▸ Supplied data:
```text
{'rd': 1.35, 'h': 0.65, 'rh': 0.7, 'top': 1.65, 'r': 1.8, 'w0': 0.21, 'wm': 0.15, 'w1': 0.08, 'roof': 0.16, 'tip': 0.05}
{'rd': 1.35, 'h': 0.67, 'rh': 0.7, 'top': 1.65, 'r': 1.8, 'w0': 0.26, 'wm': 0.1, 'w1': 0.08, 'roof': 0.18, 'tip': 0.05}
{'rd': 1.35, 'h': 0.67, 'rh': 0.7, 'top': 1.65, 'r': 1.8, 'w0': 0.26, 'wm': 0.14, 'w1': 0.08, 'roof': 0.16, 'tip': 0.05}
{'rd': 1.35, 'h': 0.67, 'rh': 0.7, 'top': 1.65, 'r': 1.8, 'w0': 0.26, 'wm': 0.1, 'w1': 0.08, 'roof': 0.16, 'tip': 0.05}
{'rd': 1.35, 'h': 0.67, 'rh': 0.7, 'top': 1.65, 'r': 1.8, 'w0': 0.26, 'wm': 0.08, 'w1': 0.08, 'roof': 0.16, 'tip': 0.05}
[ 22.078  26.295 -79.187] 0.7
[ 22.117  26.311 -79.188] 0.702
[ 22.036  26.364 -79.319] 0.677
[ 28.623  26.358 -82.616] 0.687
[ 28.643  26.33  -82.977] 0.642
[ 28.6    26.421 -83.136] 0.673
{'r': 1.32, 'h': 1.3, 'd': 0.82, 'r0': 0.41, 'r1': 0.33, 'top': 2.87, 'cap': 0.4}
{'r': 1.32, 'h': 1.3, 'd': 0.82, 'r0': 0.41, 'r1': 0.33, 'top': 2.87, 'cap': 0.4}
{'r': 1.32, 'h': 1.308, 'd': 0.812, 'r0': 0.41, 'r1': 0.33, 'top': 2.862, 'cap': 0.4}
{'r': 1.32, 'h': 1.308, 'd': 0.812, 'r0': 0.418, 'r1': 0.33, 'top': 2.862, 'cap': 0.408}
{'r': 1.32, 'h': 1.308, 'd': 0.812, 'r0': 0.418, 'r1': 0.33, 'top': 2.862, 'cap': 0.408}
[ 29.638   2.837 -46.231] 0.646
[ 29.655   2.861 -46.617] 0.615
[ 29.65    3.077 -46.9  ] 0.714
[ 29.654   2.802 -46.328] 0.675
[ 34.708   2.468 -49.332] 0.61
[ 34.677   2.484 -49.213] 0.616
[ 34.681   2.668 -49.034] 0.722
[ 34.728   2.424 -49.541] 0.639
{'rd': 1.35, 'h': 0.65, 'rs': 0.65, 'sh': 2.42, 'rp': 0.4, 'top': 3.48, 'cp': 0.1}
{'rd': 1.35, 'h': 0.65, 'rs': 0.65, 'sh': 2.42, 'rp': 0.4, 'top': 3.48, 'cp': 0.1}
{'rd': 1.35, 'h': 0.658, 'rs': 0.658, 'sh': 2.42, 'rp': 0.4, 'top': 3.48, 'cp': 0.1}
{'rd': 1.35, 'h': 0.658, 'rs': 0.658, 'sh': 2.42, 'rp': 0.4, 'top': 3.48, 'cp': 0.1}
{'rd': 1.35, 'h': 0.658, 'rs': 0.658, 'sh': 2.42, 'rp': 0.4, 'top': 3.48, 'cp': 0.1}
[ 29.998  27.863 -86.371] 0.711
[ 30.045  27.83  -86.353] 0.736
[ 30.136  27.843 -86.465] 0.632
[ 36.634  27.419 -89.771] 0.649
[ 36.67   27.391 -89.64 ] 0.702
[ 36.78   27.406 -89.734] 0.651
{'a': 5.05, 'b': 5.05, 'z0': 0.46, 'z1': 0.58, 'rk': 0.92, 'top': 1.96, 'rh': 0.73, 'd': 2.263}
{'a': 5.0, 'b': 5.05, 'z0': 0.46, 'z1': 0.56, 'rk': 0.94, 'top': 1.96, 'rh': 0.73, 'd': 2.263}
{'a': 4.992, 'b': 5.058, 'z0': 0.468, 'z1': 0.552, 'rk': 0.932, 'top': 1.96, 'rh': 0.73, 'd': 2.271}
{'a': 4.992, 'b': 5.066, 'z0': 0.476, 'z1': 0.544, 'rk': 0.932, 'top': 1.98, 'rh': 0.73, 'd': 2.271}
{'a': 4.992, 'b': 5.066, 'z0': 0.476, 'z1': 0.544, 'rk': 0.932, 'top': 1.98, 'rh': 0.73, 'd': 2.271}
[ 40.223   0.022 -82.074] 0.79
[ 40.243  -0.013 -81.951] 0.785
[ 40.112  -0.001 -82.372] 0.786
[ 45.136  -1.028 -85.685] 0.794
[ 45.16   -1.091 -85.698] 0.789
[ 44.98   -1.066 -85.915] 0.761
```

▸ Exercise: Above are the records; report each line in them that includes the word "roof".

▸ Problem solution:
{'rd': 1.35, 'h': 0.65, 'rh': 0.7, 'top': 1.65, 'r': 1.8, 'w0': 0.21, 'wm': 0.15, 'w1': 0.08, 'roof': 0.16, 'tip': 0.05}
{'rd': 1.35, 'h': 0.67, 'rh': 0.7, 'top': 1.65, 'r': 1.8, 'w0': 0.26, 'wm': 0.1, 'w1': 0.08, 'roof': 0.18, 'tip': 0.05}
{'rd': 1.35, 'h': 0.67, 'rh': 0.7, 'top': 1.65, 'r': 1.8, 'w0': 0.26, 'wm': 0.14, 'w1': 0.08, 'roof': 0.16, 'tip': 0.05}
{'rd': 1.35, 'h': 0.67, 'rh': 0.7, 'top': 1.65, 'r': 1.8, 'w0': 0.26, 'wm': 0.1, 'w1': 0.08, 'roof': 0.16, 'tip': 0.05}
{'rd': 1.35, 'h': 0.67, 'rh': 0.7, 'top': 1.65, 'r': 1.8, 'w0': 0.26, 'wm': 0.08, 'w1': 0.08, 'roof': 0.16, 'tip': 0.05}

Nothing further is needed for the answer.